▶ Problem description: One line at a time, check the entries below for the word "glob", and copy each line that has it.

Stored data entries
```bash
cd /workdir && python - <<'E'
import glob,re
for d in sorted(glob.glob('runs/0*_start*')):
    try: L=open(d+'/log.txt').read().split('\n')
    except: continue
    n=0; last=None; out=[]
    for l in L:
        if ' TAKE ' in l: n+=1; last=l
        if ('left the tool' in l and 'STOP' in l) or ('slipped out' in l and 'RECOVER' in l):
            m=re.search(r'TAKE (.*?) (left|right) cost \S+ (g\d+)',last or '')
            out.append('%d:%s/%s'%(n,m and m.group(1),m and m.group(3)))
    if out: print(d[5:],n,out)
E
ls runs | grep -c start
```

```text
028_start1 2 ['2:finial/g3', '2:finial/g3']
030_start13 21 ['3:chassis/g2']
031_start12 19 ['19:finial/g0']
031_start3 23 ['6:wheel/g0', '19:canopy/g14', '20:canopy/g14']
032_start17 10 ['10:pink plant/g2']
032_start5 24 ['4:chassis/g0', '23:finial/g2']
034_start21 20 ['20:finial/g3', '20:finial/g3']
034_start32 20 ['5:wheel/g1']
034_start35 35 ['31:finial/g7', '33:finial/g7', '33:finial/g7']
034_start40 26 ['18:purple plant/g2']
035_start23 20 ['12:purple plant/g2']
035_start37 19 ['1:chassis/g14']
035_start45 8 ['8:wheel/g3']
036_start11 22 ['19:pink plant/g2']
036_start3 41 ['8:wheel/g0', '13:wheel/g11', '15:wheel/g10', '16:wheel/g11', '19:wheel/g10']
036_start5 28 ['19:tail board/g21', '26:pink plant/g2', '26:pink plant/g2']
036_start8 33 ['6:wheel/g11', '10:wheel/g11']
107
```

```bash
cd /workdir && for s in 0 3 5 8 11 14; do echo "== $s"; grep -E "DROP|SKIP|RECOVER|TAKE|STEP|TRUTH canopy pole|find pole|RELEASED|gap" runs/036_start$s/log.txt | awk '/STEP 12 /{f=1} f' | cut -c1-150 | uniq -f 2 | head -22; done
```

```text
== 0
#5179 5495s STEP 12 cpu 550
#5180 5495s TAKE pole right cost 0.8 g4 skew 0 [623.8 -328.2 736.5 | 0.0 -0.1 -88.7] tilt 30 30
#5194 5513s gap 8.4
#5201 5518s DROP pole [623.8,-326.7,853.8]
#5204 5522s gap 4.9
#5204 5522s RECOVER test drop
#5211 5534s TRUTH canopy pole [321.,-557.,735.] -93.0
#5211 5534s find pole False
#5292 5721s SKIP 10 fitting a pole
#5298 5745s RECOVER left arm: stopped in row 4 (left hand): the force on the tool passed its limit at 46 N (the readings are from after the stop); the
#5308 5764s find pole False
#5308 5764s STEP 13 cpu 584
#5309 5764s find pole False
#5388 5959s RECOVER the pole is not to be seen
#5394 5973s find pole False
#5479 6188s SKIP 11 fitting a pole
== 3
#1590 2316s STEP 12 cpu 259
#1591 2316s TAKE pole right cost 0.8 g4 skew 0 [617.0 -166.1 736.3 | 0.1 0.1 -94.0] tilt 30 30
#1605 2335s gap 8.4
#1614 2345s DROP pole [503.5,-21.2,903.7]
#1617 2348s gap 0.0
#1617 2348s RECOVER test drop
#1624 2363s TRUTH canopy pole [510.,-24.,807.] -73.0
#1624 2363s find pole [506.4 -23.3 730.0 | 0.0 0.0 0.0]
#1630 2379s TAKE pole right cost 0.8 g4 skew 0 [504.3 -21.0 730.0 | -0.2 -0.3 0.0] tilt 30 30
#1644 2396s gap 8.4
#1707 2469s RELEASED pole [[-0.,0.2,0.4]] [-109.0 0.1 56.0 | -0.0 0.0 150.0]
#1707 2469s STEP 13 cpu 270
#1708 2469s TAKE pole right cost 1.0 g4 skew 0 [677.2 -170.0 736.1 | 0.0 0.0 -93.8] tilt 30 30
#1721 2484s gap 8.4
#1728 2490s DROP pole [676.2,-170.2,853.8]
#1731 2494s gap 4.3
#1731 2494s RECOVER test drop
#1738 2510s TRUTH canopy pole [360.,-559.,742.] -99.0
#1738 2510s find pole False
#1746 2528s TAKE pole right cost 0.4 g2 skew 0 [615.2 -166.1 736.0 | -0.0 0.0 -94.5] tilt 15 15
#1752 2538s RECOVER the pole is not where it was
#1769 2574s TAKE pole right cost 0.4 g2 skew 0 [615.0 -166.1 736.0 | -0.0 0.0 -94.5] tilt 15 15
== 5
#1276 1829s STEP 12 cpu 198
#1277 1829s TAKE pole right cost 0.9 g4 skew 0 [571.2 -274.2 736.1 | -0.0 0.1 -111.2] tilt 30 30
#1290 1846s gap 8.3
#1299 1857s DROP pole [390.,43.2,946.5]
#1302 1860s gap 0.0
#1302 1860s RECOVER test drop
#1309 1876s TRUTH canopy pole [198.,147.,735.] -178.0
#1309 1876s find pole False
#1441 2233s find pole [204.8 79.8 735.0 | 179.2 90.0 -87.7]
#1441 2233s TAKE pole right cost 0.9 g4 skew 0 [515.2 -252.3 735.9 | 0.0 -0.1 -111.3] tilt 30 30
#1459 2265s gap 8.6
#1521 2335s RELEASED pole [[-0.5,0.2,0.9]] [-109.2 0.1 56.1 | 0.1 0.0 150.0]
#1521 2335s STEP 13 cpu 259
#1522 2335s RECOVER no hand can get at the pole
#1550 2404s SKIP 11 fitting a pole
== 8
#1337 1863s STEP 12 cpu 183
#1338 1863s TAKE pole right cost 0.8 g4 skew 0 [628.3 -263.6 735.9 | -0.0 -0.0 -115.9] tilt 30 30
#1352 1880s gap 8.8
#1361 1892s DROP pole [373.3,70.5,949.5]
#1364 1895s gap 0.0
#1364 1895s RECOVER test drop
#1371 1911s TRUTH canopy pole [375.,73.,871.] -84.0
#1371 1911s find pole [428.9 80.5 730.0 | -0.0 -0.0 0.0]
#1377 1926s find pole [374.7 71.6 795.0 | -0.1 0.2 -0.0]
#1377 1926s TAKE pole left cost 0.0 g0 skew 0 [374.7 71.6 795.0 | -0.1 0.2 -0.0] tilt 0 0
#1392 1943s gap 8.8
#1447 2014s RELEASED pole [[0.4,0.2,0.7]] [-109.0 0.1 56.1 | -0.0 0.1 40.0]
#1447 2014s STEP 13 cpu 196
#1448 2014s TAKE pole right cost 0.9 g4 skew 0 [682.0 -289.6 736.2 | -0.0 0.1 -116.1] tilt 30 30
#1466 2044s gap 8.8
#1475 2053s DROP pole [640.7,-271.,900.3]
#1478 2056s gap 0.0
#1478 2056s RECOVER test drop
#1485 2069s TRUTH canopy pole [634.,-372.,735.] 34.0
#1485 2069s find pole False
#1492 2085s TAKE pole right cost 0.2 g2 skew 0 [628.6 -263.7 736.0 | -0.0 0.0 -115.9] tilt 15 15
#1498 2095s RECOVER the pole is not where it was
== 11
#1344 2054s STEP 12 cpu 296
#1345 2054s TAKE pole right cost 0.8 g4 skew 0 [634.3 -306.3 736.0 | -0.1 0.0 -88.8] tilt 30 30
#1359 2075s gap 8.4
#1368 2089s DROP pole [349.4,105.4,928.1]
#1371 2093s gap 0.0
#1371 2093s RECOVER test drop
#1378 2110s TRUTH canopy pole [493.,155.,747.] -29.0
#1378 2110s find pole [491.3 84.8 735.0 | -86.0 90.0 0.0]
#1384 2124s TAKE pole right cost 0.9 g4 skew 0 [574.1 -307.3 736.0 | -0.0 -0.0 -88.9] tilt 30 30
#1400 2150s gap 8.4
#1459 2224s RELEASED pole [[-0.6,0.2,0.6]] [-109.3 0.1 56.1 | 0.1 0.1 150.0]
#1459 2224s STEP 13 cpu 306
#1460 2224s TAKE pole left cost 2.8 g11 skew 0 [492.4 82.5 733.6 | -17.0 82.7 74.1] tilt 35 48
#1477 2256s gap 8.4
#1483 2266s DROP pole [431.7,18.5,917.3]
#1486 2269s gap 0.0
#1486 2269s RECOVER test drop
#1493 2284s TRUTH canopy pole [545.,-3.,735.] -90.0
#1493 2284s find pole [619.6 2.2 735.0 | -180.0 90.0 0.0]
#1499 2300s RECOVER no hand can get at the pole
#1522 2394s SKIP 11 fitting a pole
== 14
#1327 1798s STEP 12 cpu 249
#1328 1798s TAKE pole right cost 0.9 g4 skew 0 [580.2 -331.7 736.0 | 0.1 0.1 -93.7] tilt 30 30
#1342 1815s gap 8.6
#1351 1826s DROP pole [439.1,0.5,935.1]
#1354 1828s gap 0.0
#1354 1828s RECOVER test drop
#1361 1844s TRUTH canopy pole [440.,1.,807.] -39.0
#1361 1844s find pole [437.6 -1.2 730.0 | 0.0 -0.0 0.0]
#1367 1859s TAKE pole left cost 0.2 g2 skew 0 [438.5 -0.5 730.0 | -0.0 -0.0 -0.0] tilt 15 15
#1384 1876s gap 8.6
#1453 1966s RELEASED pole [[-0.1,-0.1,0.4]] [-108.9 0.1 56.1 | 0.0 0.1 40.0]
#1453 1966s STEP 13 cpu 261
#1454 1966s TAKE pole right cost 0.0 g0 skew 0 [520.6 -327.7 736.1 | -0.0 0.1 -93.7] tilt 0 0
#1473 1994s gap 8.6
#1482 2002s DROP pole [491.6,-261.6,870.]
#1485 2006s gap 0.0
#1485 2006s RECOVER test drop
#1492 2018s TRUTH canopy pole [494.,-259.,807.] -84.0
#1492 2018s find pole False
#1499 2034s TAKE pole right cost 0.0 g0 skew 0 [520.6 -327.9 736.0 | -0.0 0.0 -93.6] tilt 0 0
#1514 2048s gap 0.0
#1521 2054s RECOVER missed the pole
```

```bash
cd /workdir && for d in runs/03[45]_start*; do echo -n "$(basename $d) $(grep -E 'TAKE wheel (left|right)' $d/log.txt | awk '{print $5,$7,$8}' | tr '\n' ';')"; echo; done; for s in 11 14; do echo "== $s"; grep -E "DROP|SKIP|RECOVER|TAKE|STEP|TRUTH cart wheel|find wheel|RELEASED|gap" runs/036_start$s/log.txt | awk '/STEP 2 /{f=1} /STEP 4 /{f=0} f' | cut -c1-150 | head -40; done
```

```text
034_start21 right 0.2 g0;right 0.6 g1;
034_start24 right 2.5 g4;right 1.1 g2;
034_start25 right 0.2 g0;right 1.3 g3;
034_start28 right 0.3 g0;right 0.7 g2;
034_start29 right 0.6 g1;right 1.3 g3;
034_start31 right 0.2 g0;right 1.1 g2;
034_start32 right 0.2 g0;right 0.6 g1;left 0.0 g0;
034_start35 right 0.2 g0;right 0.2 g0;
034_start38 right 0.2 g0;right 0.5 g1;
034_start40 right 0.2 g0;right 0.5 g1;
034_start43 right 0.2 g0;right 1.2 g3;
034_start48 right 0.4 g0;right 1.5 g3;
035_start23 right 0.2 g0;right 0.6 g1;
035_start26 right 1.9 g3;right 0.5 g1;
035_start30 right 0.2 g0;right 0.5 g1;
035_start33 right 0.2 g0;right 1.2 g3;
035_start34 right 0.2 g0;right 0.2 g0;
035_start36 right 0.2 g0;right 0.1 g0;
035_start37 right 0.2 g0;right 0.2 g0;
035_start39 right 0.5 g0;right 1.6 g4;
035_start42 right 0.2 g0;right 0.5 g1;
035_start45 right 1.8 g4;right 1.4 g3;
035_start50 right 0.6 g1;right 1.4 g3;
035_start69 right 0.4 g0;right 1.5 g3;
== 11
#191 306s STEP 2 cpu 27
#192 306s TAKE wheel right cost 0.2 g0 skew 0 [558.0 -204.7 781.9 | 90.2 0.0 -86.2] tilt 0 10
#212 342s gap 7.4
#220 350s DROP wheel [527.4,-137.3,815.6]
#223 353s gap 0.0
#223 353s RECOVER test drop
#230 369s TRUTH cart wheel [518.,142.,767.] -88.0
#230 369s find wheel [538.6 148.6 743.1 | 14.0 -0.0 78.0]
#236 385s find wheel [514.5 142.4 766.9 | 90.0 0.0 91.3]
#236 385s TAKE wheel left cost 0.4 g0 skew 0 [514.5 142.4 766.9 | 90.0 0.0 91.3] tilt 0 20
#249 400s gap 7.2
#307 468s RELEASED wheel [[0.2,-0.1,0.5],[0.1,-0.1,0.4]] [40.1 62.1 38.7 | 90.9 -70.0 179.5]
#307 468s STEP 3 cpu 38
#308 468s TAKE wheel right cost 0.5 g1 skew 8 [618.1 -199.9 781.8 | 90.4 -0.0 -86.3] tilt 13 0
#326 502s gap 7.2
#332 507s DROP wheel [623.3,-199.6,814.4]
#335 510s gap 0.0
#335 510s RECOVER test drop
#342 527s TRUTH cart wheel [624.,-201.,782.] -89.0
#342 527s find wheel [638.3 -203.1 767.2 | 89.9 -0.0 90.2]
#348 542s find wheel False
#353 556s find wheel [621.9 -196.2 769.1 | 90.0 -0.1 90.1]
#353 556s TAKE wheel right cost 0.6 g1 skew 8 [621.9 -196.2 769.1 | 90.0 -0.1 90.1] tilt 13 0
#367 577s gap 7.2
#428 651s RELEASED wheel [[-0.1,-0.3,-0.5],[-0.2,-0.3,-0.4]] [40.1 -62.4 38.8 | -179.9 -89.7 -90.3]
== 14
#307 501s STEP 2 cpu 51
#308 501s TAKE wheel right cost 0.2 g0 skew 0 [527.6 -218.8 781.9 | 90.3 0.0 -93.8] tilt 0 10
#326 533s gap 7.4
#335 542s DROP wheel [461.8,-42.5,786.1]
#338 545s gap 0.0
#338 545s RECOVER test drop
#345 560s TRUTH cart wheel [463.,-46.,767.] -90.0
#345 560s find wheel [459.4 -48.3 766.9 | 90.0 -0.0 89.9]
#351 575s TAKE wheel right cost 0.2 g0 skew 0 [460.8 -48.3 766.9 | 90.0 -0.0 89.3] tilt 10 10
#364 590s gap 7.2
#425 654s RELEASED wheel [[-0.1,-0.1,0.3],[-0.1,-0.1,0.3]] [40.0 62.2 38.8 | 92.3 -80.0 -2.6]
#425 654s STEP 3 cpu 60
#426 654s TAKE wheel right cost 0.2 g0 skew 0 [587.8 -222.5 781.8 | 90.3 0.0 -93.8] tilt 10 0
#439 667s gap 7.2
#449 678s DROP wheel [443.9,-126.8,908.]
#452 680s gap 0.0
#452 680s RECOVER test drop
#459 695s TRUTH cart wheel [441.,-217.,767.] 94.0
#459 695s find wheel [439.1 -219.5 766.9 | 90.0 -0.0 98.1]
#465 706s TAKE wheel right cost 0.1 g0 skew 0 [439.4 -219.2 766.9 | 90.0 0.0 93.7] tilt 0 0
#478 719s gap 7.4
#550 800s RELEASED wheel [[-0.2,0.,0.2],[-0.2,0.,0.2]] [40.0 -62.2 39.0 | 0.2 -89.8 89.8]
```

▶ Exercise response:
import glob,re
for d in sorted(glob.glob('runs/0*_start*')):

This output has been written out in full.